The fundamental mechanisms of protection and failure further elucidate this behavior. The dense, slow-growing alumina (α-Al₂O₃) on Fe–Al alloys under dry oxidizing conditions fails in chloride environments through mechanisms such as chloride adsorption and penetration at hydroxylated or defective surfaces, the formation of localized oxy-chloride species, mechanical spallation during thermal cycling, and local aluminum depletion that prevents the re-formation of a protective scale [14,15,16,17]. In contrast, chromia (Cr₂O₃) on X18CrN28 forms an inner, chromium-enriched oxide that passivates by limiting iron oxidation and promoting self-healing after local damage. This oxide exhibits good stability against chloride attack in many aqueous environments because chromium tends to re-passivate, and the thermochemistry of volatile Cr-chlorides is less favorable under typical service conditions. However, it can still be undermined in strongly acidic or highly oxidizing chloride media or by molten chlorides at high temperatures [2].

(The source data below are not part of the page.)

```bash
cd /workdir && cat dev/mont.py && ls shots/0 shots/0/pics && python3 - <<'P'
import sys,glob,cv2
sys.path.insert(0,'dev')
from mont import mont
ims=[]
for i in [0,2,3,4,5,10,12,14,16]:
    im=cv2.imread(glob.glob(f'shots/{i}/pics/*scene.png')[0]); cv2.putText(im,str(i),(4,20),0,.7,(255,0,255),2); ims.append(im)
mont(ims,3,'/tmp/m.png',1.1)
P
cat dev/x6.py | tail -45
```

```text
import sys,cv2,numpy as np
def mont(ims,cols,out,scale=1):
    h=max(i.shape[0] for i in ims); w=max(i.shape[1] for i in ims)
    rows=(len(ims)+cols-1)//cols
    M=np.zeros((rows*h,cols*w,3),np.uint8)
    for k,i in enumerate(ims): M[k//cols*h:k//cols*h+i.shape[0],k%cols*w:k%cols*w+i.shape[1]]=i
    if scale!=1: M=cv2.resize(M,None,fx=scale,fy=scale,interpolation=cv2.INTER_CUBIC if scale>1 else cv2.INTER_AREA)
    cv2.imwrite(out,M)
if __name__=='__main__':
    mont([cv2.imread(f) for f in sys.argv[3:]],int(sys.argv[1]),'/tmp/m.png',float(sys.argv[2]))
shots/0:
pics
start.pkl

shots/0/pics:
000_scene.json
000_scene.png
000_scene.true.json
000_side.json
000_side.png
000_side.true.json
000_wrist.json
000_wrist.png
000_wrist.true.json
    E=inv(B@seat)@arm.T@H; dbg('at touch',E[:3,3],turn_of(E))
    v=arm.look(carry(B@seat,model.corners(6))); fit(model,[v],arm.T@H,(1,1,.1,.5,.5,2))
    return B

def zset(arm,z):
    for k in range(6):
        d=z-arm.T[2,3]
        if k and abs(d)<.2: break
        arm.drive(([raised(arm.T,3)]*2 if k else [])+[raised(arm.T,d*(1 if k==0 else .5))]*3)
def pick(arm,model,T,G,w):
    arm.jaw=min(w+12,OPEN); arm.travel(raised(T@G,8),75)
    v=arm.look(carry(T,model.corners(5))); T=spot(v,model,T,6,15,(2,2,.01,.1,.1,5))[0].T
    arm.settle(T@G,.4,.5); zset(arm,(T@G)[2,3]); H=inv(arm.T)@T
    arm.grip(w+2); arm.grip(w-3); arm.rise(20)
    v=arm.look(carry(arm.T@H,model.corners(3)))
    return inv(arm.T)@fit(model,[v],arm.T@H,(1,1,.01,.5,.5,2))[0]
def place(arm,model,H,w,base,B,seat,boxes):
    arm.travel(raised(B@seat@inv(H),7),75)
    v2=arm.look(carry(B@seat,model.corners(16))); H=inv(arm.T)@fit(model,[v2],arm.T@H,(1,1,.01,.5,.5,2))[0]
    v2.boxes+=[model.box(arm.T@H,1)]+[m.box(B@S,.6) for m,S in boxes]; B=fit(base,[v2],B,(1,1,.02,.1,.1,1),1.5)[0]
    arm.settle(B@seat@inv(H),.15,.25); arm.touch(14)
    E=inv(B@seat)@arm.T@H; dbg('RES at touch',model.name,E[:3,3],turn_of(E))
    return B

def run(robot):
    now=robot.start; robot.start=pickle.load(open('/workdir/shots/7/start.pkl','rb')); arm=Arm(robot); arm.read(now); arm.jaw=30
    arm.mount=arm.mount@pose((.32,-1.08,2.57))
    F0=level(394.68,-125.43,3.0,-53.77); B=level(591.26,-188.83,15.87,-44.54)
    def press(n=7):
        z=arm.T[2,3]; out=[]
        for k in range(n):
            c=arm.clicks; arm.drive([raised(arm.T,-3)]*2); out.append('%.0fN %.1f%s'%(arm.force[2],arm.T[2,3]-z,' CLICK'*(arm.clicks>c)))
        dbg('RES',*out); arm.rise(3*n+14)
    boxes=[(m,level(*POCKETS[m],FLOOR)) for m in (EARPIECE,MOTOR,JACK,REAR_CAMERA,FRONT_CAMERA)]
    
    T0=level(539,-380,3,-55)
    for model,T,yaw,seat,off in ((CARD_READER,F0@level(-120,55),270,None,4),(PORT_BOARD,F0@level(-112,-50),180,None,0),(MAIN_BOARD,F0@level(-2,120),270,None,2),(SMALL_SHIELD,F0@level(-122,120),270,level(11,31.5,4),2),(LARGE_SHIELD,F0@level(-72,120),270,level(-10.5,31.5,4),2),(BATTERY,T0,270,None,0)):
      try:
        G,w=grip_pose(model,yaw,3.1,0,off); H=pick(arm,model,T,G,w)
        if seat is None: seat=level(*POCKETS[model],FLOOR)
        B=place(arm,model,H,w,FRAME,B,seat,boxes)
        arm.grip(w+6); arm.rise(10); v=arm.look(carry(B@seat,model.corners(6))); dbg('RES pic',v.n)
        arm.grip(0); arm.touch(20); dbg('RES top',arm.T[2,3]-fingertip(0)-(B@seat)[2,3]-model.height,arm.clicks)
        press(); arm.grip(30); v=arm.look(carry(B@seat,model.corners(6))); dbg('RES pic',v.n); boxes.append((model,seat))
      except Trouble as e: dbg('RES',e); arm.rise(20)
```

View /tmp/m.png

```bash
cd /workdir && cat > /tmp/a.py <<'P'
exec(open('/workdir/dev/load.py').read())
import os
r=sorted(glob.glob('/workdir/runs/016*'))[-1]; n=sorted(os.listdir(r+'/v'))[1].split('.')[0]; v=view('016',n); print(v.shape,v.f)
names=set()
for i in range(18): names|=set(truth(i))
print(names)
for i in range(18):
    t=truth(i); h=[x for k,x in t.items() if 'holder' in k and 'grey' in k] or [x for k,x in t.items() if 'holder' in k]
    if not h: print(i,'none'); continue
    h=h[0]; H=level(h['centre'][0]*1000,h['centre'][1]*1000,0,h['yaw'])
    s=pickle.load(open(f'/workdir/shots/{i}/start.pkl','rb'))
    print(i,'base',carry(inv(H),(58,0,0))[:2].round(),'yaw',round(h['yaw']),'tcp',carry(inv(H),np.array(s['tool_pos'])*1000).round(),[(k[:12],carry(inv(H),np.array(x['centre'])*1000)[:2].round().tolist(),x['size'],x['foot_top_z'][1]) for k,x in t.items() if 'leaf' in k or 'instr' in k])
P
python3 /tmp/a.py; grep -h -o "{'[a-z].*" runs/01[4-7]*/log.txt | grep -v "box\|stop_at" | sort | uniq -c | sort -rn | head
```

From a practical standpoint, for components exposed to dry, high-temperature oxidizing atmospheres without significant chloride contamination, Fe–Al intermetallics are attractive due to the stable α-Al₂O₃ scale they form. However, for aqueous chloride environments or service involving cyclic exposure to chloride-bearing media, such as cooling waters or saline spray, high-Cr ferritic steels, like X18CrN28, generally offer more reliable passive protection and a lower propensity for localized chloride-induced breakdown. In hybrid or uncertain environments, potential solutions include using protective coatings, employing local alloying strategies like increasing the Cr content in Fe–Al alloys, or applying various barrier treatments to prevent chloride access.

2. Materials and Methods

The tests were performed on samples of the Fe40Al5Cr0.2ZrB intermetallic alloy after casting and steel X18CrN28. The materials of the Fe40Al5Cr0.2ZrB intermetallic alloy were subjected to homogenizing annealing at 1050 °C for 72 h, homogenizing the chemical composition of the alloy. The chemical composition was presented in Table 1 and Table 2.

Table 1. Chemical composition of Fe40Al5Cr0.2ZrB alloy [6].

Compound	Fe	Al	Cr	Zr	B
% at.	54.80	40.10	4.86	0.18	0.06

Table 2. Chemical composition of X18CrN28 steel.

Compound	C	Mn	Si	Cr	Ni	N	Fe
% mas.	0.15	0.72	0.36	23.70	0.25	0.15	rest

The primary objective of the study was to assess the corrosion resistance of the Fe40Al5Cr0.2ZrB alloy (sample 1) and X18CrN28 steel (sample 2) in a 5% NaCl solution.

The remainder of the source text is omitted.